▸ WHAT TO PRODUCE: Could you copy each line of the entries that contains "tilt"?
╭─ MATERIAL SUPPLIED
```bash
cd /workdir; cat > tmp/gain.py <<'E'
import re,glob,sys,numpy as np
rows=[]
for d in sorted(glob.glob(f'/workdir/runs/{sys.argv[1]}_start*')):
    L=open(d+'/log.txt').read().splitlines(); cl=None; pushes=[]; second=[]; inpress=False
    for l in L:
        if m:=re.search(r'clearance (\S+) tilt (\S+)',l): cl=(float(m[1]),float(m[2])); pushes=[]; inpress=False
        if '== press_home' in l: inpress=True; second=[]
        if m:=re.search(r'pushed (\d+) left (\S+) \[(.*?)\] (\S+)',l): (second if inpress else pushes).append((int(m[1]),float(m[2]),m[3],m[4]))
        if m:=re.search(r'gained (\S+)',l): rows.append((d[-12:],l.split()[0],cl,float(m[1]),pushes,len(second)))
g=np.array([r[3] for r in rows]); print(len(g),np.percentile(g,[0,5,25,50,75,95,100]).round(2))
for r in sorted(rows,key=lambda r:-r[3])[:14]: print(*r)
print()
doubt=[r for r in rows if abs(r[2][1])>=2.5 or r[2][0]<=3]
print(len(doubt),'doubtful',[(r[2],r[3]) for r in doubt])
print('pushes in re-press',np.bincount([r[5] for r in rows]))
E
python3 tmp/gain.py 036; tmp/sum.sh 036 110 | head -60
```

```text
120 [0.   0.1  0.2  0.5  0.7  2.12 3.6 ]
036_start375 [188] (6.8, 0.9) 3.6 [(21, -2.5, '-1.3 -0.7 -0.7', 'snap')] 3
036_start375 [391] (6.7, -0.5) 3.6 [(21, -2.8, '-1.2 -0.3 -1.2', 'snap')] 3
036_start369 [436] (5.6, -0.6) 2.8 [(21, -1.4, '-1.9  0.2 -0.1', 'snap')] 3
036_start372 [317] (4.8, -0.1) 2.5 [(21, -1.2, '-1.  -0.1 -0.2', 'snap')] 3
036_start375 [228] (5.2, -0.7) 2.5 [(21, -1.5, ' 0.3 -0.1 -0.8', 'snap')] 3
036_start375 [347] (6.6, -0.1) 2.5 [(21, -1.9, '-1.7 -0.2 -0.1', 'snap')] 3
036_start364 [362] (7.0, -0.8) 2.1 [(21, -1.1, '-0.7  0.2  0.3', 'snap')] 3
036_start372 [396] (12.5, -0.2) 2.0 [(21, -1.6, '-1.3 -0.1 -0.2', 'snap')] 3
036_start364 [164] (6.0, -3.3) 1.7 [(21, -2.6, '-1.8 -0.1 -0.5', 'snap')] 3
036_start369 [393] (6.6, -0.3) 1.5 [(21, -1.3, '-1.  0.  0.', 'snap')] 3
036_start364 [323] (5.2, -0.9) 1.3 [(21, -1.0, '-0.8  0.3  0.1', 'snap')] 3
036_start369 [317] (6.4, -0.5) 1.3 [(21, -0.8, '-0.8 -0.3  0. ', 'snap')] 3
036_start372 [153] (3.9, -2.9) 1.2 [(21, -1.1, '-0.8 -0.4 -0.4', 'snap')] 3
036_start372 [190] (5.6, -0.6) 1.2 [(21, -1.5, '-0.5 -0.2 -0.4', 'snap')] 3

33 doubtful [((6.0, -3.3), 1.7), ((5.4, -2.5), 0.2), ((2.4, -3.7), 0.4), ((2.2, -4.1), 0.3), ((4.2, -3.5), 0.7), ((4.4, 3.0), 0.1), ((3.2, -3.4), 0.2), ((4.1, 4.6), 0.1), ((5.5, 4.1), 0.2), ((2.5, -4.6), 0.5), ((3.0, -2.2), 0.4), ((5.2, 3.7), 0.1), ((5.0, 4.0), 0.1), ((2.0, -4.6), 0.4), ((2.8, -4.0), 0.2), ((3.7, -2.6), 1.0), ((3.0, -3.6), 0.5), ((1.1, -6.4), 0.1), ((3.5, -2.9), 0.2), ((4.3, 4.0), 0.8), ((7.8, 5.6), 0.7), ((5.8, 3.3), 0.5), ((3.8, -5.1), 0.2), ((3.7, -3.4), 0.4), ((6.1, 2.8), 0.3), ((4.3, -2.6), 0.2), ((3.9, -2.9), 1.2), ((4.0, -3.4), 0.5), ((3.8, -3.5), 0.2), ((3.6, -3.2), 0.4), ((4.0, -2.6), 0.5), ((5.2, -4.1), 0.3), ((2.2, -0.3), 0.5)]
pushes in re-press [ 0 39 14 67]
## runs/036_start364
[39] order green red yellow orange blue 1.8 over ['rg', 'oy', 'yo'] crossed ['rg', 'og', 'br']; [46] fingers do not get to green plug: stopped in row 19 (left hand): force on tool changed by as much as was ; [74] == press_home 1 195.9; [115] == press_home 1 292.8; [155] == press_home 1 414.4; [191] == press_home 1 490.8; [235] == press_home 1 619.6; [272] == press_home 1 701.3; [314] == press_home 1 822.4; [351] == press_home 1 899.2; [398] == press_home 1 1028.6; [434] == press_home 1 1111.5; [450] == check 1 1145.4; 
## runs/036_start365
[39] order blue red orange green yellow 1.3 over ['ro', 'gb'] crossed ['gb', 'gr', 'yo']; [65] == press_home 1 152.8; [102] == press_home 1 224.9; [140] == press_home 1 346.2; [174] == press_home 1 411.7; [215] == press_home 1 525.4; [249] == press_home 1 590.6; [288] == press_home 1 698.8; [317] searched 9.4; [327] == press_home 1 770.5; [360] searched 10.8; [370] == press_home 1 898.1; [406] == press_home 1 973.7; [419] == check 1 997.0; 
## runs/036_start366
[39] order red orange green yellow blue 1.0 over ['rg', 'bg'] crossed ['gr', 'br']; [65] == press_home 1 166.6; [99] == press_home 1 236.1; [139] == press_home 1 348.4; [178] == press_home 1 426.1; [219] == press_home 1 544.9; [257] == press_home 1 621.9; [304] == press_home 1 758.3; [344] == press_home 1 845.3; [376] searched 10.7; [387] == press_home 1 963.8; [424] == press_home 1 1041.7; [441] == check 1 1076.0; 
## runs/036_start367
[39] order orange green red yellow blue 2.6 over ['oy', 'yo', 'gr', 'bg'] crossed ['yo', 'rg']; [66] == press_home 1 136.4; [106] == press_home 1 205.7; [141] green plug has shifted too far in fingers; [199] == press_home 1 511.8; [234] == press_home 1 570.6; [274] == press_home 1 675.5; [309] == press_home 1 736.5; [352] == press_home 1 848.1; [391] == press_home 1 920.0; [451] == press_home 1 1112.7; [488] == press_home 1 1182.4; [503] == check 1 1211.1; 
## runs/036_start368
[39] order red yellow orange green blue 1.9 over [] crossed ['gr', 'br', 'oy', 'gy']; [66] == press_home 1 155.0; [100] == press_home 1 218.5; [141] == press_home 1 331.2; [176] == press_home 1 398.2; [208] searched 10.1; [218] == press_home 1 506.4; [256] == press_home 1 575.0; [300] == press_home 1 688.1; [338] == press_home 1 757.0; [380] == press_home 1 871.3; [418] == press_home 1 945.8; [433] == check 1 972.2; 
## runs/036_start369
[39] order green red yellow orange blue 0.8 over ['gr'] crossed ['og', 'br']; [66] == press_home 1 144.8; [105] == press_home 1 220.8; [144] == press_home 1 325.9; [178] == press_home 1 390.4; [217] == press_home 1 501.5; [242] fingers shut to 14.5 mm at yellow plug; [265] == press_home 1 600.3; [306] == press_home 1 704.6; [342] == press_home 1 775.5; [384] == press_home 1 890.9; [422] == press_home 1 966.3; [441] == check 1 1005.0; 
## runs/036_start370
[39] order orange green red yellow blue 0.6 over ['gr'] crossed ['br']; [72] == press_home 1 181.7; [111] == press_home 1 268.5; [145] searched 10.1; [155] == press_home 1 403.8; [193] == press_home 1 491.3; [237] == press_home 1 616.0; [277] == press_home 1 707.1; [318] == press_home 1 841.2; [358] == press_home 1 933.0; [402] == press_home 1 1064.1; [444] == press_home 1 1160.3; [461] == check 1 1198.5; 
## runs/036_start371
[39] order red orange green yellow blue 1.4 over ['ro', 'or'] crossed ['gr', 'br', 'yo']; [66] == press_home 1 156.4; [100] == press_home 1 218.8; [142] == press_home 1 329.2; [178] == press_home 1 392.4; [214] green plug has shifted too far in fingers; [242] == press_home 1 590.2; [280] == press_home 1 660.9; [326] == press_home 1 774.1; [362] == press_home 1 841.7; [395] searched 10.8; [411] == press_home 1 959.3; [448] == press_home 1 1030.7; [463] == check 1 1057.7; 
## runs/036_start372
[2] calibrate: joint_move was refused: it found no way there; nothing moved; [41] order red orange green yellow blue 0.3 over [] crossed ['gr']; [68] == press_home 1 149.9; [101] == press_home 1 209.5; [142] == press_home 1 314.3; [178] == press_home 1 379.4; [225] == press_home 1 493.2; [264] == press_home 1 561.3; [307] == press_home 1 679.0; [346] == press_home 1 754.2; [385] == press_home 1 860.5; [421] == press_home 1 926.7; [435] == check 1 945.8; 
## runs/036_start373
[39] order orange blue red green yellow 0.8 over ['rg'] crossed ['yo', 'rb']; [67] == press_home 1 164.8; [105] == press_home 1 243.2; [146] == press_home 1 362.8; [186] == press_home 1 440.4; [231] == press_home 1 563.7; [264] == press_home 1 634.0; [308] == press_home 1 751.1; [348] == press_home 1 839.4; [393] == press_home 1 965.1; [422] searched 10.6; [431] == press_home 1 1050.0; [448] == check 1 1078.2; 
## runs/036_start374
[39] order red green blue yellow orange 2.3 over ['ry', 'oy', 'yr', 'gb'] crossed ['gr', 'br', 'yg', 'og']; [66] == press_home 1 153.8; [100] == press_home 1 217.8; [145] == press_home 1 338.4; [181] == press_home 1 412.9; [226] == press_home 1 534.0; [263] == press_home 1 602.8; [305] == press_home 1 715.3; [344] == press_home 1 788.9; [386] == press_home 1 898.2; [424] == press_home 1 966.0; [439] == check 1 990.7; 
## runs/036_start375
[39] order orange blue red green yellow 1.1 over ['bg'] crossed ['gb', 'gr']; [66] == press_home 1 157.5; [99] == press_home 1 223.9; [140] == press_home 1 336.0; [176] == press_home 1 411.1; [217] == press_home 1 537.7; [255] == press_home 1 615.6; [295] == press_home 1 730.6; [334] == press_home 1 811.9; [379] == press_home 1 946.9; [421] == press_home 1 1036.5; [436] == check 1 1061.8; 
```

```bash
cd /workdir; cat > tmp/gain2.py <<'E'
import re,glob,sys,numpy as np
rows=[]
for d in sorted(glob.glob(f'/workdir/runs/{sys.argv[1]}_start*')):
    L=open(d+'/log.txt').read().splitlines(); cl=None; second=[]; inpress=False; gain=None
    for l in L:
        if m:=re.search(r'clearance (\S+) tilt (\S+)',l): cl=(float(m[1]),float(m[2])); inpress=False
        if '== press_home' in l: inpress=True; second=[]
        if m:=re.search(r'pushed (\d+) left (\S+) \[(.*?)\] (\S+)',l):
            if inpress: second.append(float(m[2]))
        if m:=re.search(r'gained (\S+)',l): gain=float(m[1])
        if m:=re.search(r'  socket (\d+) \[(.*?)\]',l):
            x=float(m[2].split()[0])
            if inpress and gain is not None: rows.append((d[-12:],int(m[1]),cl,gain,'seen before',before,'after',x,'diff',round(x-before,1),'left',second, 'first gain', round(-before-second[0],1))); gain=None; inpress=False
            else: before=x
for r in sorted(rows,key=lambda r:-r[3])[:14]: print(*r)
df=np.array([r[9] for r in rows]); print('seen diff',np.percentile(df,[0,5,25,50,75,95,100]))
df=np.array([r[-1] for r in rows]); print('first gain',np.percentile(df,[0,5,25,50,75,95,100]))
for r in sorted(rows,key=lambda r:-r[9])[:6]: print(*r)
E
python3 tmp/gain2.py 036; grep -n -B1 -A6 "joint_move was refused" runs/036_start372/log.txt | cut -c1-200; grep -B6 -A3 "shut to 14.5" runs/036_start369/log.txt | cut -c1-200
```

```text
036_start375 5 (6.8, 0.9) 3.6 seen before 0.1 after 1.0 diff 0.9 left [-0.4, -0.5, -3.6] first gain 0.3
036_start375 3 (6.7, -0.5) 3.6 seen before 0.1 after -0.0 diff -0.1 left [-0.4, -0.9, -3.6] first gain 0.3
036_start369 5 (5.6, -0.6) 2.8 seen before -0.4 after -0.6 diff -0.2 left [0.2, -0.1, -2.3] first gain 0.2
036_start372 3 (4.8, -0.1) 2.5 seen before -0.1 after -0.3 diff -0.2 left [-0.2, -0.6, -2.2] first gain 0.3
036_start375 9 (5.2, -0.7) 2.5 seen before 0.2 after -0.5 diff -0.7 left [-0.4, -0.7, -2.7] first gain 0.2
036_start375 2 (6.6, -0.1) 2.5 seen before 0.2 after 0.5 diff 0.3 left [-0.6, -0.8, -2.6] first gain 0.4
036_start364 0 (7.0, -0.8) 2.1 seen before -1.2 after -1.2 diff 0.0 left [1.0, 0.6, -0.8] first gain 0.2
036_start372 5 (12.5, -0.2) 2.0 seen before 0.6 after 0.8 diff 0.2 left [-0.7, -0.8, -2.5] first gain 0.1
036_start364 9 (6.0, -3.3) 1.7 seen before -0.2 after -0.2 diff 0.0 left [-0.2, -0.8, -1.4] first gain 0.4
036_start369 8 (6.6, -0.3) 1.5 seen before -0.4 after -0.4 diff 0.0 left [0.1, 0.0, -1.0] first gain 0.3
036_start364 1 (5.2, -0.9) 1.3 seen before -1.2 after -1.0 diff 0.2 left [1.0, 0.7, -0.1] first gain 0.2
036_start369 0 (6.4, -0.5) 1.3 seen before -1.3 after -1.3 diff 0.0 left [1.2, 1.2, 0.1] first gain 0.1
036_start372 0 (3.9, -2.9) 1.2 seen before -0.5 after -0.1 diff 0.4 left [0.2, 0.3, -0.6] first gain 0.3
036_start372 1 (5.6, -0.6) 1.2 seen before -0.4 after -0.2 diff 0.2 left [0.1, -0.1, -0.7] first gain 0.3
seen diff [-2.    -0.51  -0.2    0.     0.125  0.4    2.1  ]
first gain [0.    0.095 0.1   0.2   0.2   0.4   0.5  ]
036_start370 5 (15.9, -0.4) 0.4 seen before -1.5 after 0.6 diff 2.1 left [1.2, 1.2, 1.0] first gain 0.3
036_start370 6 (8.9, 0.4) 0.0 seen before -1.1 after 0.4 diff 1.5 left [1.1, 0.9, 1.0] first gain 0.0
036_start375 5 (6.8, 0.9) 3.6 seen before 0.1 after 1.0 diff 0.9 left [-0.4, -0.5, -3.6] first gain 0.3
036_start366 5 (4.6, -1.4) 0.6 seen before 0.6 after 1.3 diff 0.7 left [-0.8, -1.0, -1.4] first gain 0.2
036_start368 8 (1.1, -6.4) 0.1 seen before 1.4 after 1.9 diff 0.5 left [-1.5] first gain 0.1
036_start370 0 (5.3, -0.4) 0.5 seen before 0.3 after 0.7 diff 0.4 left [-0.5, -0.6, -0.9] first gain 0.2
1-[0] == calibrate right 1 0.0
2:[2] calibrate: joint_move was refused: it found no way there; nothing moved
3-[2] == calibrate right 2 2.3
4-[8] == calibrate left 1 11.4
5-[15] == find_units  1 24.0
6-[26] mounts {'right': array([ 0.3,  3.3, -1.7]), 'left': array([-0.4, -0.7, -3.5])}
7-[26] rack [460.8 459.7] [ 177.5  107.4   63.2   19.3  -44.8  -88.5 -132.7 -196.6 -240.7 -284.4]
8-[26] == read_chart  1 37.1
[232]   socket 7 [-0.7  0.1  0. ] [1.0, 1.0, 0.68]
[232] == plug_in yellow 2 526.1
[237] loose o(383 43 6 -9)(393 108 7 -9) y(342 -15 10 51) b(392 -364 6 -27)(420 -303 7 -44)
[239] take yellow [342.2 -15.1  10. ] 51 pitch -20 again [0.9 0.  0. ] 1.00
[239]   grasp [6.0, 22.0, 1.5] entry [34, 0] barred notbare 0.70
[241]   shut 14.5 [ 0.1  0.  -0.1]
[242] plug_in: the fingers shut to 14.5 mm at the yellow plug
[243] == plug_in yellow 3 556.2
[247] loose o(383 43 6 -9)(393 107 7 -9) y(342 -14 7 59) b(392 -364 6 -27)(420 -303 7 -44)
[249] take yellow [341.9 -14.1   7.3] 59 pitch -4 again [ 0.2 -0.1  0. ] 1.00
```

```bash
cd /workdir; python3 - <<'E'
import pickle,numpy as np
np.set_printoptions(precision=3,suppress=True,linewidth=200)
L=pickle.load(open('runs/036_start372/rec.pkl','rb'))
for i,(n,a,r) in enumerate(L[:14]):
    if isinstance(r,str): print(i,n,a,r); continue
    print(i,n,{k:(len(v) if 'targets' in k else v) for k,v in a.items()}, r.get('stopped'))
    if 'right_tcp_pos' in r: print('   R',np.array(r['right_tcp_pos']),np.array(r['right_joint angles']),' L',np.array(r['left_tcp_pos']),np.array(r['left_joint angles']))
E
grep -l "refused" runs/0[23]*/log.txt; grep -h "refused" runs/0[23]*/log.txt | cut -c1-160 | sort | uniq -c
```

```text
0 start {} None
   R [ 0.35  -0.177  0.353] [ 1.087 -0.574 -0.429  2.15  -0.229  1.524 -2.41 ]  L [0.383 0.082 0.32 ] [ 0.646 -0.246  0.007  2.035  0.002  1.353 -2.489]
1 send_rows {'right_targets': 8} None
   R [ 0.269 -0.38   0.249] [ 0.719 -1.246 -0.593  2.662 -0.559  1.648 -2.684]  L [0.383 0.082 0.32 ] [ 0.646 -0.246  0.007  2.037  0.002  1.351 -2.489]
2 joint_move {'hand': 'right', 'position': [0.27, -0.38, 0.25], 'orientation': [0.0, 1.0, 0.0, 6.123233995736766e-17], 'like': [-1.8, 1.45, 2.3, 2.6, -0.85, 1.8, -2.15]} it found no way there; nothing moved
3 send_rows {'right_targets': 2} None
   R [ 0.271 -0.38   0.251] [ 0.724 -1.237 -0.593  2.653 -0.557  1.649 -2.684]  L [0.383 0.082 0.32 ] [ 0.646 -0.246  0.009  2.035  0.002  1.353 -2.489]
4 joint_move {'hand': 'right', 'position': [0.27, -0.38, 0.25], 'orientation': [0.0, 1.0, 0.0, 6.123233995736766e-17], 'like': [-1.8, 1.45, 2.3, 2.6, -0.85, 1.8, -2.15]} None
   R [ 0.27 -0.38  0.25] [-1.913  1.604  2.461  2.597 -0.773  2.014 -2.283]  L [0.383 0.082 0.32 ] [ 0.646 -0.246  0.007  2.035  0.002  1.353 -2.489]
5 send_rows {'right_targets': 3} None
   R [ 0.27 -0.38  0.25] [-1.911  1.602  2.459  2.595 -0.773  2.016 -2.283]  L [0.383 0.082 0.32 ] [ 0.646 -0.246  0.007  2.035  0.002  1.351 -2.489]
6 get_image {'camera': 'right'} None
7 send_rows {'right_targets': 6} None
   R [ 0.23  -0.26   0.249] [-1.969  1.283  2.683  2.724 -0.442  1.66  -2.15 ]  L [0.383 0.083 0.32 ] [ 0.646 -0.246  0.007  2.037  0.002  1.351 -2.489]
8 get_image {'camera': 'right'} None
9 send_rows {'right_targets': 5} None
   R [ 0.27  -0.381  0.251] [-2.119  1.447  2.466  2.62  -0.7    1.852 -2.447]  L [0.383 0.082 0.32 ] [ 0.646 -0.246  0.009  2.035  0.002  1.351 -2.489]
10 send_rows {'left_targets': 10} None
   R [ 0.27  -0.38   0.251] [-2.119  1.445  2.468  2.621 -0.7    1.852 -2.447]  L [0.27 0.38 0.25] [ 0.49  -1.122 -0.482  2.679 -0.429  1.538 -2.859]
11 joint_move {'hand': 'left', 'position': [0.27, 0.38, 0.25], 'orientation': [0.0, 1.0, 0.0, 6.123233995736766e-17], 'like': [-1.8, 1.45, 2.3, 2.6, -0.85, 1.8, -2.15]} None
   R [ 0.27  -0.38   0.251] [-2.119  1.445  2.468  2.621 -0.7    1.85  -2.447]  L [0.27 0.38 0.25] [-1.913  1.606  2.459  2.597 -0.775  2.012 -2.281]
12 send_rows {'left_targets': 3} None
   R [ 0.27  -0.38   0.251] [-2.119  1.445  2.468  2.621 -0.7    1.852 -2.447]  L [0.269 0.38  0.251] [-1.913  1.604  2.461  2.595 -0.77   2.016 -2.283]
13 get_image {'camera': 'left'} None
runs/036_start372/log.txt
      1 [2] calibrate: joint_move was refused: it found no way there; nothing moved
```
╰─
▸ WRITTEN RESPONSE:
        if m:=re.search(r'clearance (\S+) tilt (\S+)',l): cl=(float(m[1]),float(m[2])); pushes=[]; inpress=False
        if m:=re.search(r'clearance (\S+) tilt (\S+)',l): cl=(float(m[1]),float(m[2])); inpress=False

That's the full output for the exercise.